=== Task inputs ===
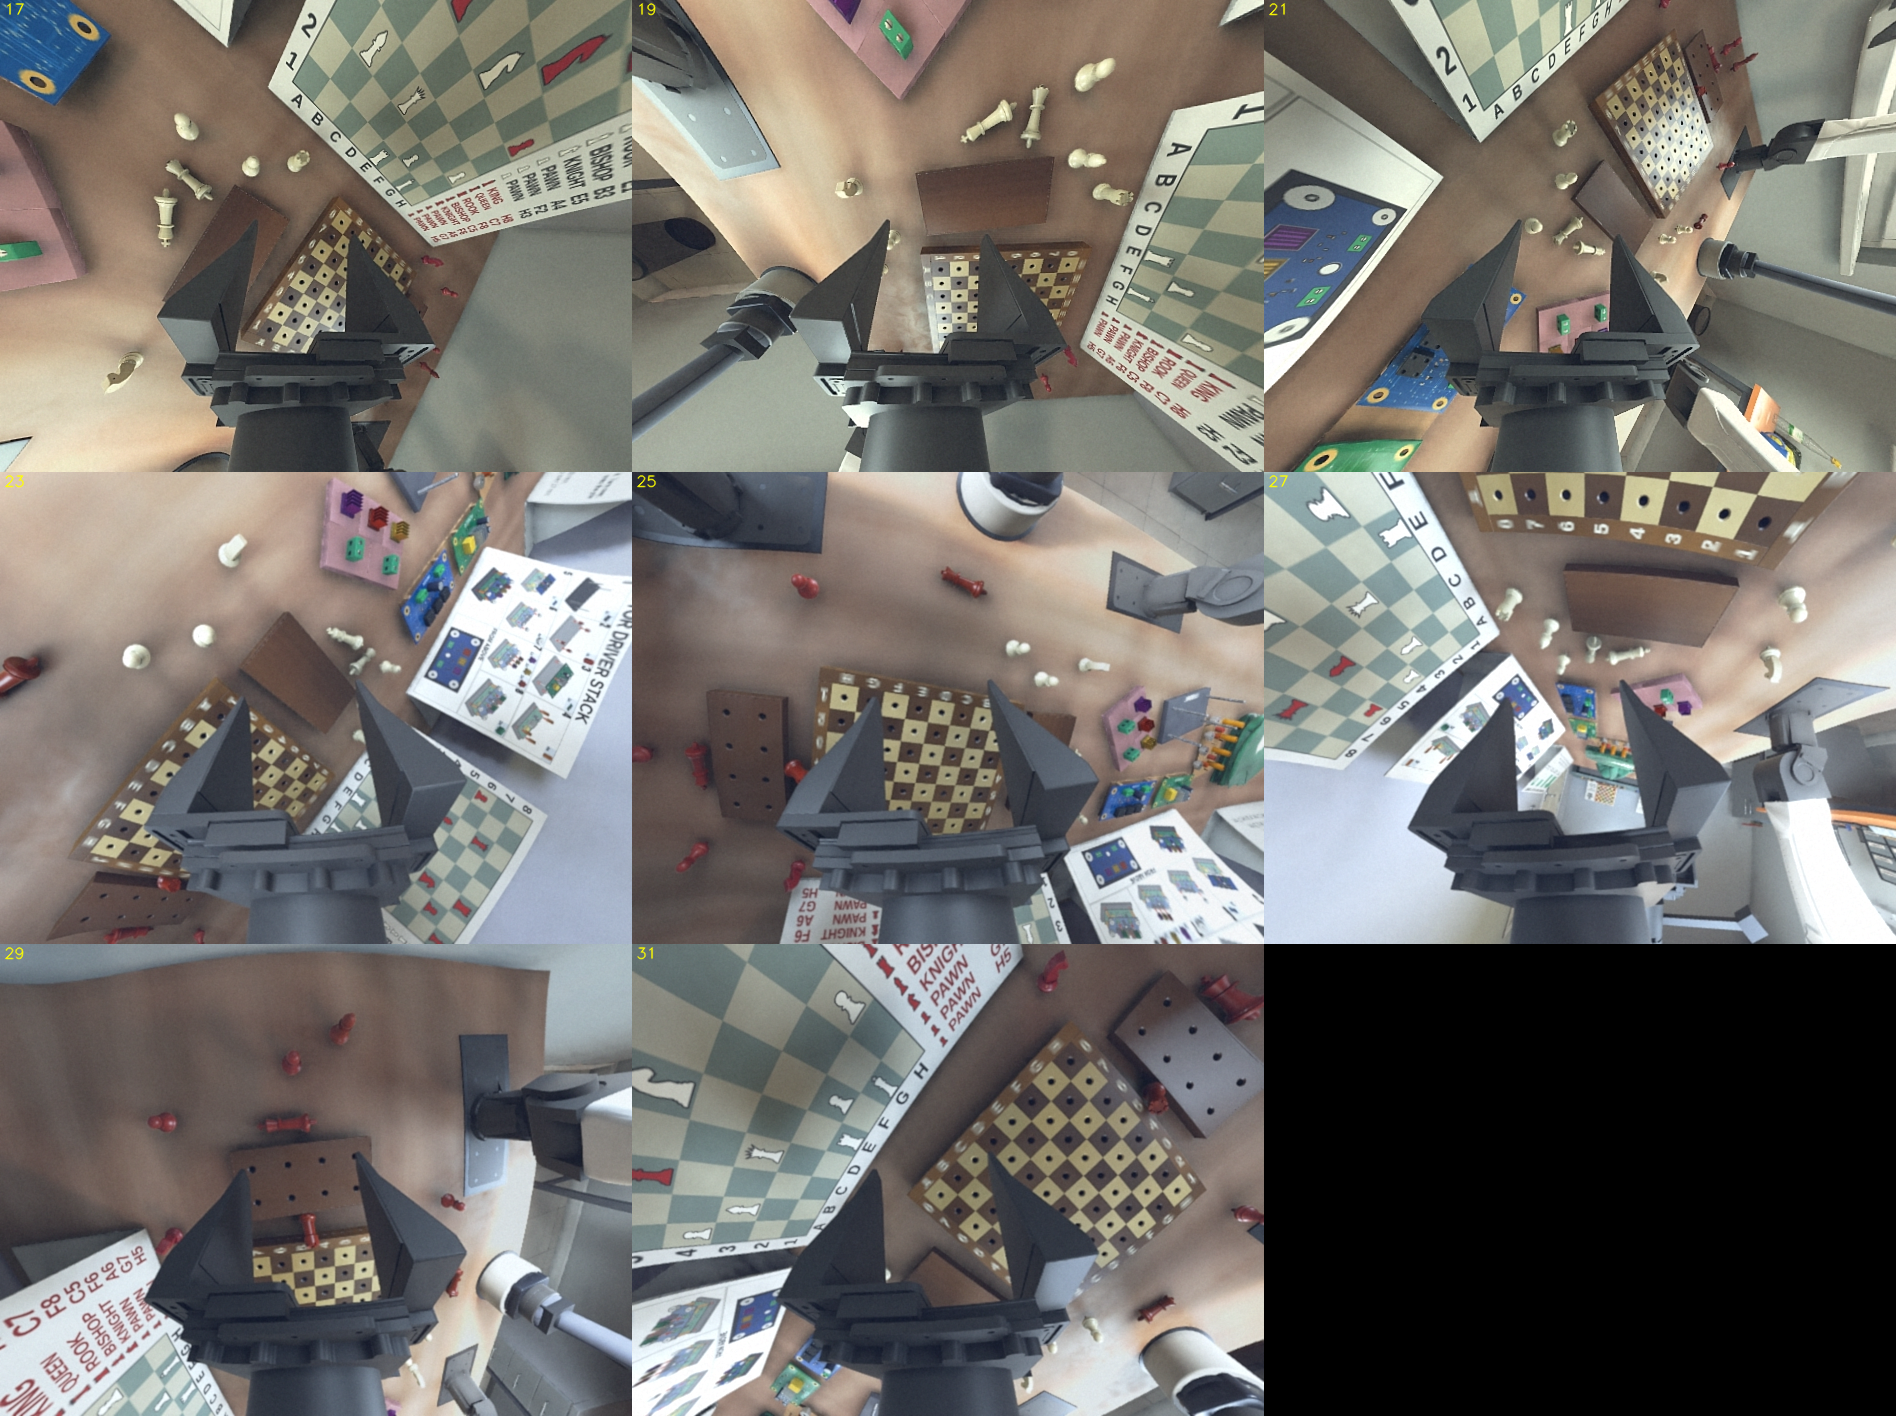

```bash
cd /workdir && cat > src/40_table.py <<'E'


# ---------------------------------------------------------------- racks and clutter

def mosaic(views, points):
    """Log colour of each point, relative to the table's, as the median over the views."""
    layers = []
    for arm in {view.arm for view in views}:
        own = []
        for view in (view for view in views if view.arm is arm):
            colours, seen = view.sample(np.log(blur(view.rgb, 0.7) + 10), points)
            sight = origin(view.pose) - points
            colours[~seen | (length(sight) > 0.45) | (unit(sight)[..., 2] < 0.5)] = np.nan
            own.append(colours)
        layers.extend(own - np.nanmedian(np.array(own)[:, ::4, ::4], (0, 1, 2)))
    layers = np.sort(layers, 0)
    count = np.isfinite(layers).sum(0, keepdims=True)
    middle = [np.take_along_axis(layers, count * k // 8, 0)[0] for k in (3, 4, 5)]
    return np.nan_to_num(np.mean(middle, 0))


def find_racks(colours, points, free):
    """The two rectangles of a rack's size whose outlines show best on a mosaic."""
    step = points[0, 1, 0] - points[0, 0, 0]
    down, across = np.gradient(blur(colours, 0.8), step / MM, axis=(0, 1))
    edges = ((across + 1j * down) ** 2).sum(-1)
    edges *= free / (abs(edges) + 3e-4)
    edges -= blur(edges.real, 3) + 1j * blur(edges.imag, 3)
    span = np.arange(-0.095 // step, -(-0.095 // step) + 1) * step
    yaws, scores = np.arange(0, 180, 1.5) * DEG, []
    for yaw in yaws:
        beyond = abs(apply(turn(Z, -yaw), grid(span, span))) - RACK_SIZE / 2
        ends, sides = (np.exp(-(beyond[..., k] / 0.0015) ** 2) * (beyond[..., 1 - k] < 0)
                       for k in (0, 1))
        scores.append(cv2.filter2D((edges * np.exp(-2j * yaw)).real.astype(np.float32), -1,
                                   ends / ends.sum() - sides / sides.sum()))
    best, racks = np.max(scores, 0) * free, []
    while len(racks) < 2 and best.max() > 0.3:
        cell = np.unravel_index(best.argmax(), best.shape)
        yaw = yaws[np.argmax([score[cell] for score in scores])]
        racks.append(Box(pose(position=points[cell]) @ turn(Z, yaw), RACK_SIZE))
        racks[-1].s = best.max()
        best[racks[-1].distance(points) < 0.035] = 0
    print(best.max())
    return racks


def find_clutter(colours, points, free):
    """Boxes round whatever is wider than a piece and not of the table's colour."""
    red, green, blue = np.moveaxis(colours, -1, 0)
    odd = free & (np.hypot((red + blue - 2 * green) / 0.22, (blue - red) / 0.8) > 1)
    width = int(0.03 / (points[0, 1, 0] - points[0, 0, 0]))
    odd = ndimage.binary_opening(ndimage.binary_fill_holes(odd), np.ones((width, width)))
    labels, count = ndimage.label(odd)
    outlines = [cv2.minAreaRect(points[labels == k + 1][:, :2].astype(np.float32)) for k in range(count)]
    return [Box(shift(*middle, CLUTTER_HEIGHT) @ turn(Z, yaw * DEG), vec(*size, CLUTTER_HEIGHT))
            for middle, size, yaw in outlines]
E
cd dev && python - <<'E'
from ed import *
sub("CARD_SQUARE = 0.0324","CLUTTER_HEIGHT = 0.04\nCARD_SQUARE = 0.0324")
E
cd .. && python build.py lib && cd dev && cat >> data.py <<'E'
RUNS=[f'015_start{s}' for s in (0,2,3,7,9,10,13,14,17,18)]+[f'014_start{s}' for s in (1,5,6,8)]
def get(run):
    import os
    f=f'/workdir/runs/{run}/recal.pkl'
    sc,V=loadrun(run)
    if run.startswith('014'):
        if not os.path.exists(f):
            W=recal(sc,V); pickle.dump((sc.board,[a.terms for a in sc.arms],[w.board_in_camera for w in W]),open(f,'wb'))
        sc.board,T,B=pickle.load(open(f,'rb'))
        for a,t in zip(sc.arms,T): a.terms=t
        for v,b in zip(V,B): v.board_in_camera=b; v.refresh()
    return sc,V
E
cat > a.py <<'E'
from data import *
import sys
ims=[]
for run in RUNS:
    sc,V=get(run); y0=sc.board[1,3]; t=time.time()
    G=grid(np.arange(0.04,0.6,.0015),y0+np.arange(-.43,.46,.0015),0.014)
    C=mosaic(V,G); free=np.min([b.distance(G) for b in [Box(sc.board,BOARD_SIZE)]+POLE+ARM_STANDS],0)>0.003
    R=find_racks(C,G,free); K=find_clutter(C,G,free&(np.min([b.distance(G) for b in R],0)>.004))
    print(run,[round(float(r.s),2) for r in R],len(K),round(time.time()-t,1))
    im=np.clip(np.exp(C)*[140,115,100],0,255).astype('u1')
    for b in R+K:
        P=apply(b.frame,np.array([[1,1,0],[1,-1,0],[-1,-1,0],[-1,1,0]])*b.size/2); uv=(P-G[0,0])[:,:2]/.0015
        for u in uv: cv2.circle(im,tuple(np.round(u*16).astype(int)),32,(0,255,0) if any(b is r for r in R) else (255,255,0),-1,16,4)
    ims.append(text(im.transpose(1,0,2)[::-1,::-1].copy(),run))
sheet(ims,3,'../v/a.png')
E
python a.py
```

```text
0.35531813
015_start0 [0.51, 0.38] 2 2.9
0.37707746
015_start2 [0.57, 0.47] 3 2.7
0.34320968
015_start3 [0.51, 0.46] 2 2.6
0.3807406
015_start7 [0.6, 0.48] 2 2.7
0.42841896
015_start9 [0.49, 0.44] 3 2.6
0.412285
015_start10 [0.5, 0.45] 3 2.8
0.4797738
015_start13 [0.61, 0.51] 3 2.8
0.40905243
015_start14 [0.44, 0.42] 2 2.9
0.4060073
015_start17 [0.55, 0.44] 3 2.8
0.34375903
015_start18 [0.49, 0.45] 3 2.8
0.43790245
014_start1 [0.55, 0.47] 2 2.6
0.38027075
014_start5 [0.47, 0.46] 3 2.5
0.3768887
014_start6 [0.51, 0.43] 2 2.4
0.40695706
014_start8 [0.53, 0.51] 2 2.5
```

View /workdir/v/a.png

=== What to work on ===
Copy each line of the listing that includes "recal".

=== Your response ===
    f=f'/workdir/runs/{run}/recal.pkl'
            W=recal(sc,V); pickle.dump((sc.board,[a.terms for a in sc.arms],[w.board_in_camera for w in W]),open(f,'wb'))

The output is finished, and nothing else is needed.